言いたかったことを葉はぐっと呑《の》みこんだ。とにかく、そんなことを気にしている場合ではない。
分かりました、と言おうとした時、
「ねー、裕生ちゃん、話終わった?」
葉ははっと息を呑んだ。
「……裕生ちゃん」
昔、葉が使っていた呼び名だった。今は口にしないように我慢《がまん》している、彼女にとっては大事な言葉だった。
(どうしてその名前で呼ぶの)
全然親しくもないくせに。会ったばかりのくせに。
「雛咲《ひなさき》、どうかした?」
裕生が不思議《ふしぎ》そうに葉の顔を見ている。雛咲、と呼ばれるのが無性に悲しかった。どうしてあんななれなれしい人と一緒《いっしょ》にいられるんだろう。
(ひょっとして、本当に仲がよくなったのかも)
胸がずきりと痛んだ。
「いやです」
自分でもびっくりするような、硬い声で葉は言った。
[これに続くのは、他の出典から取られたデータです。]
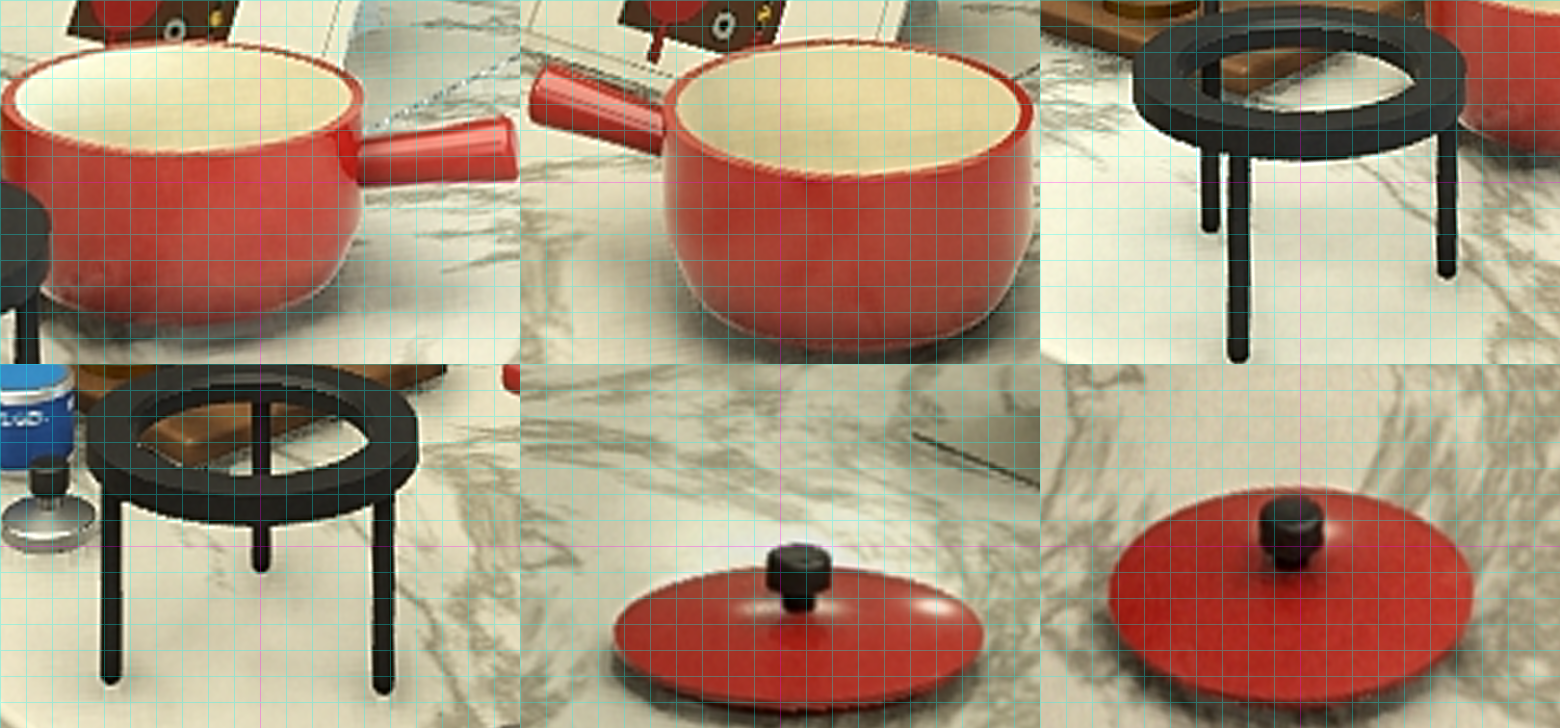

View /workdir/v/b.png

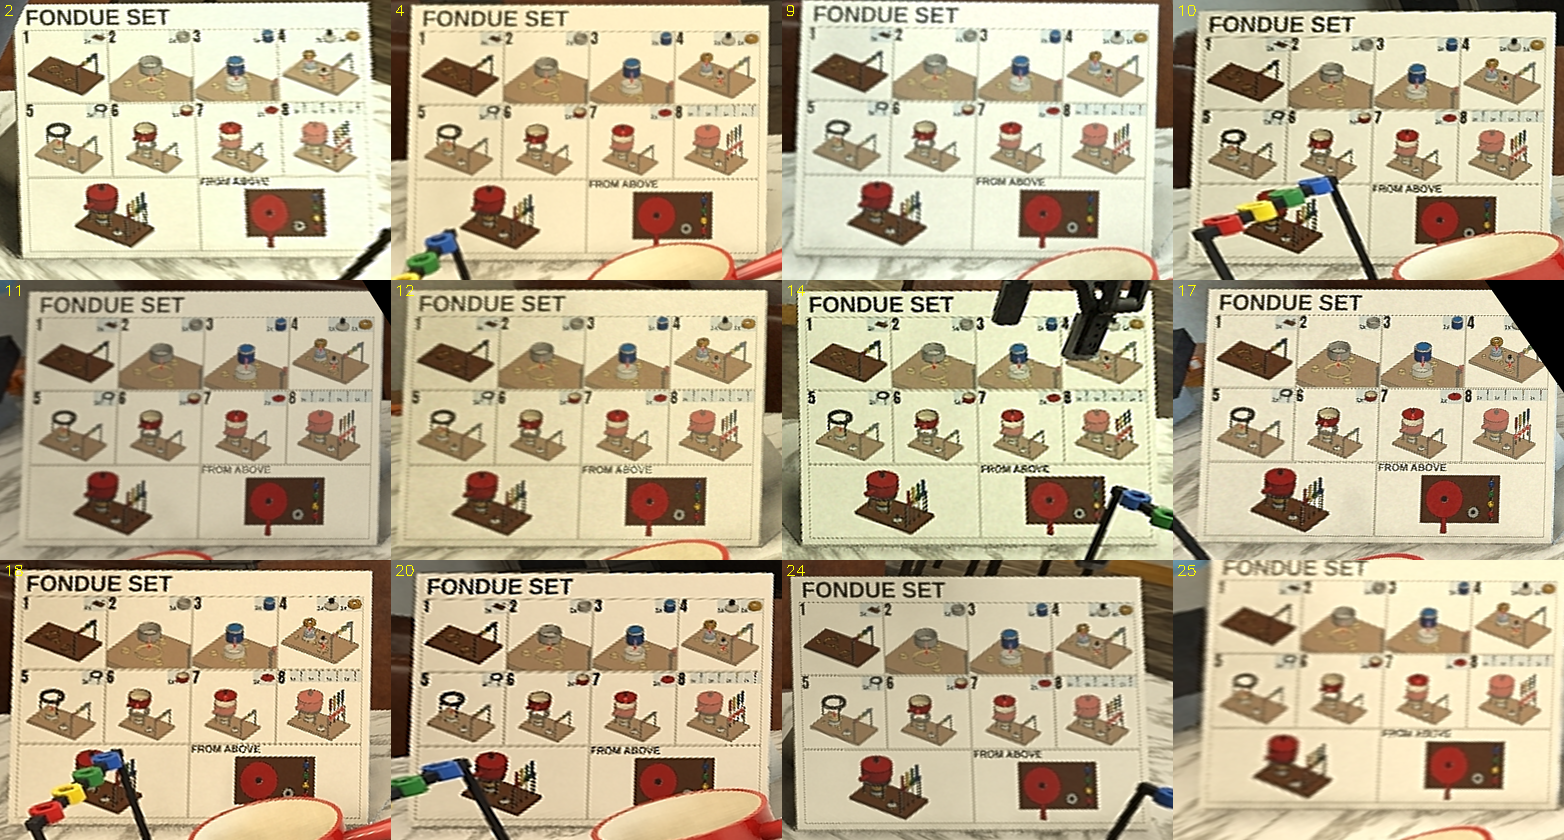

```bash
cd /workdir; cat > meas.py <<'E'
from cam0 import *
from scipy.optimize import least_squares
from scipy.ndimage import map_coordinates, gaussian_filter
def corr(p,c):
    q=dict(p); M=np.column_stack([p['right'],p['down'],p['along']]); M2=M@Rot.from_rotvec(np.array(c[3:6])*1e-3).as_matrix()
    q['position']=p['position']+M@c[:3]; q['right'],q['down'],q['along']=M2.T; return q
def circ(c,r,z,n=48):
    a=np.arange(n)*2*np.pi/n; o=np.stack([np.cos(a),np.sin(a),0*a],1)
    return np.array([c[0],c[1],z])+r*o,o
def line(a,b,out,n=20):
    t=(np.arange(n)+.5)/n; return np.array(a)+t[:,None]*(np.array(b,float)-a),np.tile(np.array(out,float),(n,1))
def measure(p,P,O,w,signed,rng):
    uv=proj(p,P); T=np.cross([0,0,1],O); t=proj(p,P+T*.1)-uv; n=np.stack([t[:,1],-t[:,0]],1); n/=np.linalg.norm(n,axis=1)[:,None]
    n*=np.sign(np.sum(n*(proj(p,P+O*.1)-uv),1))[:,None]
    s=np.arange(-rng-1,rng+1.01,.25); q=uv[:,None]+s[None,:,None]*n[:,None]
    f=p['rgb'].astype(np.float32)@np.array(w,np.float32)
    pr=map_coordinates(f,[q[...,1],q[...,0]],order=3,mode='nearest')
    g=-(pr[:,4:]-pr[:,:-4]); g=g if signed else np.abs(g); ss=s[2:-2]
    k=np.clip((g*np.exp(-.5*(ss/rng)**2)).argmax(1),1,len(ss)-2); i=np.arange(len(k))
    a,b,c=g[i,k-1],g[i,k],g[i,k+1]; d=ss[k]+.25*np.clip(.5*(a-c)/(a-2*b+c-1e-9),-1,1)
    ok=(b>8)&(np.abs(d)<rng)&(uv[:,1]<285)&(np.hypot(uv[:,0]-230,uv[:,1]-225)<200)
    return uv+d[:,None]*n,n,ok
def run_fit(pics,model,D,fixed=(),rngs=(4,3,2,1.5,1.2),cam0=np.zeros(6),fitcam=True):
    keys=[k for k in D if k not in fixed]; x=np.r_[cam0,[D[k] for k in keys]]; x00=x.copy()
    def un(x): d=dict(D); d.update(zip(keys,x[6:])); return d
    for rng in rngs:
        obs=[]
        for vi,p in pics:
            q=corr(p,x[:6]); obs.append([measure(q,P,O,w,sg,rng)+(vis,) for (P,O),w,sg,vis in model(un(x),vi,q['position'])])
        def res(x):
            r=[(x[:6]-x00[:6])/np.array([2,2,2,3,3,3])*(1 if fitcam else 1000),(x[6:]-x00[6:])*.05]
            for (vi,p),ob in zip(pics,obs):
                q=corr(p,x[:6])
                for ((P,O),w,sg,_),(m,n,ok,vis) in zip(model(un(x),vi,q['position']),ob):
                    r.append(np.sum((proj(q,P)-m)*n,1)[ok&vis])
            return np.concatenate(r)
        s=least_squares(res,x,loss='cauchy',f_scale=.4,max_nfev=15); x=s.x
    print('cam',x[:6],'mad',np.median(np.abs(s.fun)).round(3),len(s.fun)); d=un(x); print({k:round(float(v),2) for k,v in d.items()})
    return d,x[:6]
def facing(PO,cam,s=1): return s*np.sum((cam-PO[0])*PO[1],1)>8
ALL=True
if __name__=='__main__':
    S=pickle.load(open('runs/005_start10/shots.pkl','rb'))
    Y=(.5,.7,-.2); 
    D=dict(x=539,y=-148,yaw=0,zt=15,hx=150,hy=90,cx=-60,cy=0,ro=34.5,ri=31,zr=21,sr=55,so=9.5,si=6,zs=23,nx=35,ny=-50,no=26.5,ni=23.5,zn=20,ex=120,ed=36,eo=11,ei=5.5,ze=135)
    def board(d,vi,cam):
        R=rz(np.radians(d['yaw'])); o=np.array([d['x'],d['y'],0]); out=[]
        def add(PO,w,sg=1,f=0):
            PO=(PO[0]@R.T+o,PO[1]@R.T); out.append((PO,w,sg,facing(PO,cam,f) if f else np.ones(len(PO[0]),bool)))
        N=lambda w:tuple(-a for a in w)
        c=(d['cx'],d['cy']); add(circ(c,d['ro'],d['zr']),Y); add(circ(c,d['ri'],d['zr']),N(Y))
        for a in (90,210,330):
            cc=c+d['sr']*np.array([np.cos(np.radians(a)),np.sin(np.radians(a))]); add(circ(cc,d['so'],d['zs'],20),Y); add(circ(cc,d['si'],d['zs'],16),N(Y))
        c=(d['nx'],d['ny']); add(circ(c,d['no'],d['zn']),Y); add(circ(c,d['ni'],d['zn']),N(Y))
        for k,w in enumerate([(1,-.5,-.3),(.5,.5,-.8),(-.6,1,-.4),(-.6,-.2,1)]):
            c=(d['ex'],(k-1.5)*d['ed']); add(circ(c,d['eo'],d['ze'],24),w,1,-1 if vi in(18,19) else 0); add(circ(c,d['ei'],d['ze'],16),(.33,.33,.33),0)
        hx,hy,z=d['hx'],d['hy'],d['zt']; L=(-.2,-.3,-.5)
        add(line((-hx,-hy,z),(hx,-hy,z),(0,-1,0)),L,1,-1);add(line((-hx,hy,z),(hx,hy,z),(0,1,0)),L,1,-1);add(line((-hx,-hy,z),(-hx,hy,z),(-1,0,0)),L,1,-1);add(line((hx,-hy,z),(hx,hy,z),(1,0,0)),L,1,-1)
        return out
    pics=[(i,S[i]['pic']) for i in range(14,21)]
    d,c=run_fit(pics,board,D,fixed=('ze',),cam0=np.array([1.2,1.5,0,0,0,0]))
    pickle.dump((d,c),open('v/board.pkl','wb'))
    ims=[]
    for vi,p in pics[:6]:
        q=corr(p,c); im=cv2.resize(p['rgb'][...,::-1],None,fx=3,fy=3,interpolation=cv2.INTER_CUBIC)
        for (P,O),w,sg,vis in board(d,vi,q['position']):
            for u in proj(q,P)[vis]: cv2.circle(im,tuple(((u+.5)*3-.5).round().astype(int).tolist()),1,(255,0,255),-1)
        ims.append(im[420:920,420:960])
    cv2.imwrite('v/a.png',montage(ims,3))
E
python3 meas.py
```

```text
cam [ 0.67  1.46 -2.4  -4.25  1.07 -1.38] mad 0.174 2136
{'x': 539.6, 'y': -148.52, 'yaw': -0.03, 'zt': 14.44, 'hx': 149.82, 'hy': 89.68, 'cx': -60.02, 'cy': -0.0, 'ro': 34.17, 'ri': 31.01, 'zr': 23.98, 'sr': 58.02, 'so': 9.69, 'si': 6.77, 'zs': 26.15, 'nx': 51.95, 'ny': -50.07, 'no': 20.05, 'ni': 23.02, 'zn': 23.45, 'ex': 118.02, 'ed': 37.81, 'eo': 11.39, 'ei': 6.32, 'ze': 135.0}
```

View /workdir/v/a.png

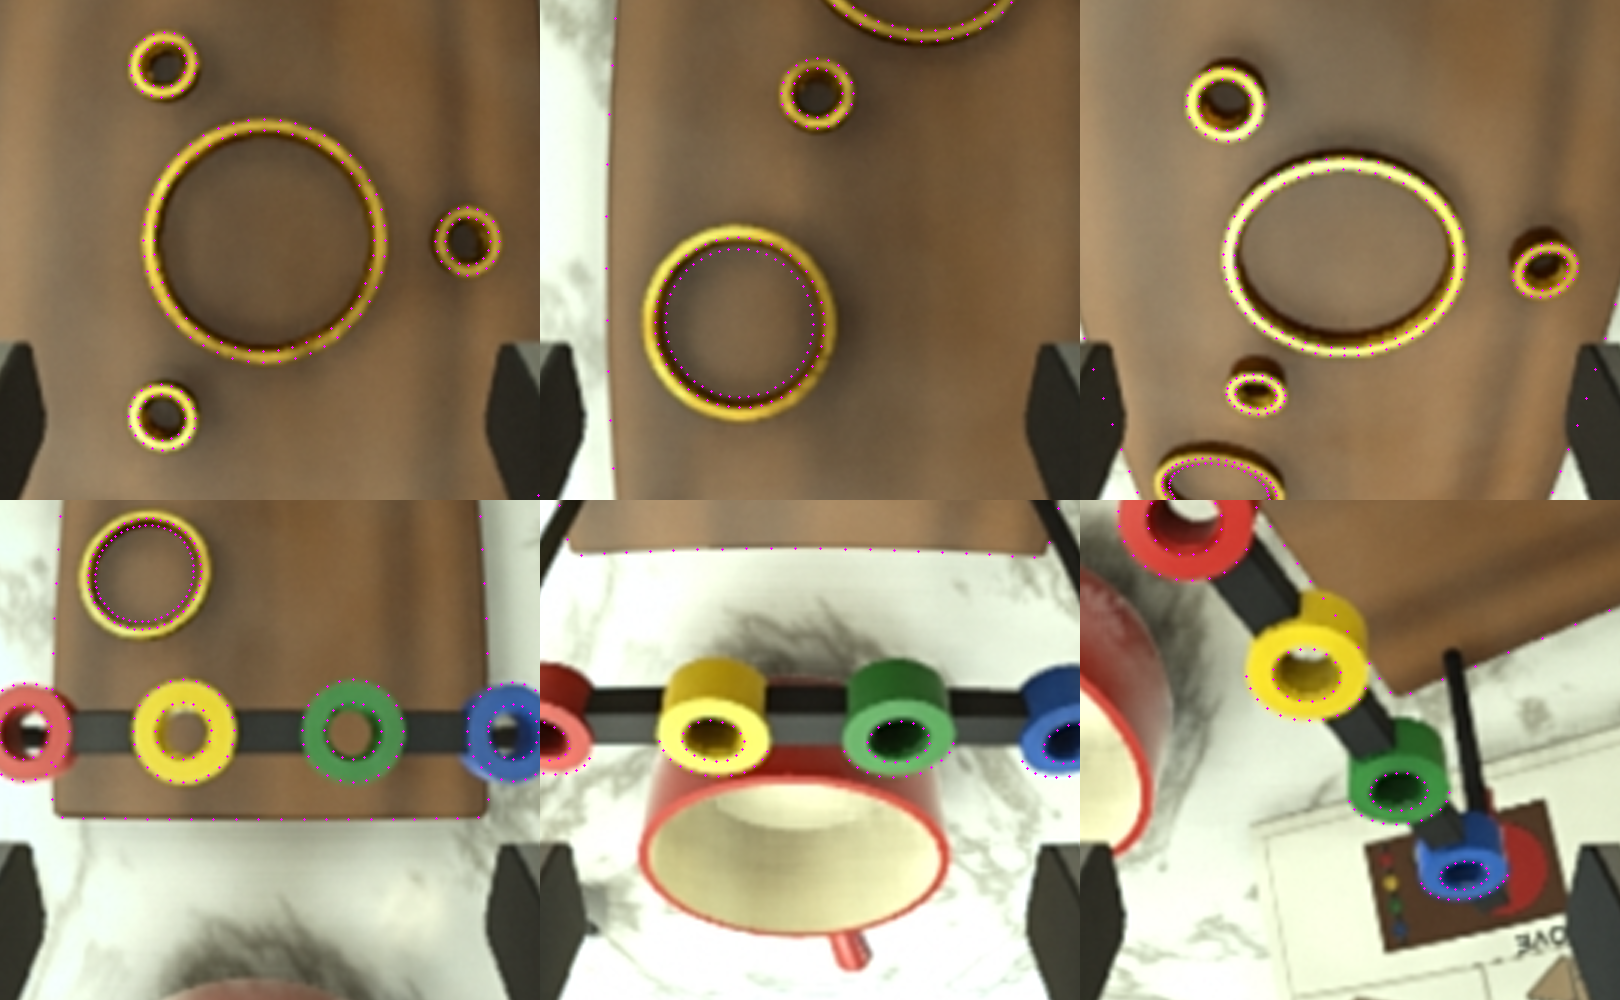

裕生は目を瞠《みは》った。
「わたし、一人で行きます」
「え? なに言ってんの、雛咲」
雛咲、と呼ばれるたびに腹が立った。
「先輩《せんぱい》はあの人とどうぞ!」
葉は駅の方に向かって走り出した。その背中に裕生の声が突き刺さる。
「雛咲!」
その呼びかけに、ますます彼女は足を速めて大通りへ出て行った。
 裕生は慌《あわ》てて葉の後を追った。新大久保《しんおおくぼ》の駅の改札に彼女の姿は見えなかった。JRに乗ったわけではないらしい。裕生《ひろお》は完全に葉《よう》を見失っていた。
追いついてきた茜《あかね》に裕生は尋ねた。
「雛咲《ひなさき》がどこに行ったか分かる?」
茜なら居場所が分かるはずだ。彼女は意識《いしき》を集中するように目を閉じた。
「……結構《けっこう》、遠くに行っちゃったよ。タクシーつかまえたんじゃない」
裕生はため息をついた。どうして葉が突然怒り出したのか、彼にはわからなかった。
「どうしたんだろ」
なにか自分が傷つけるようなことを言ったのかもしれない。裕生が考えこんでいると、そばにいた茜が呟《つぶや》いた。
「かわいいねー、あの子。裕生ちゃんは幸せだ」
「え?」
「ううん。なんでもない。大丈夫だよ。あの子も東桜《とうおう》大学に行ったんでしょ。あたしたちも追いかけようよ」
茜の言葉に、裕生も頷《うなず》いた。「一人で行く」と葉は言っていた。行き先は東桜大学のはずだった。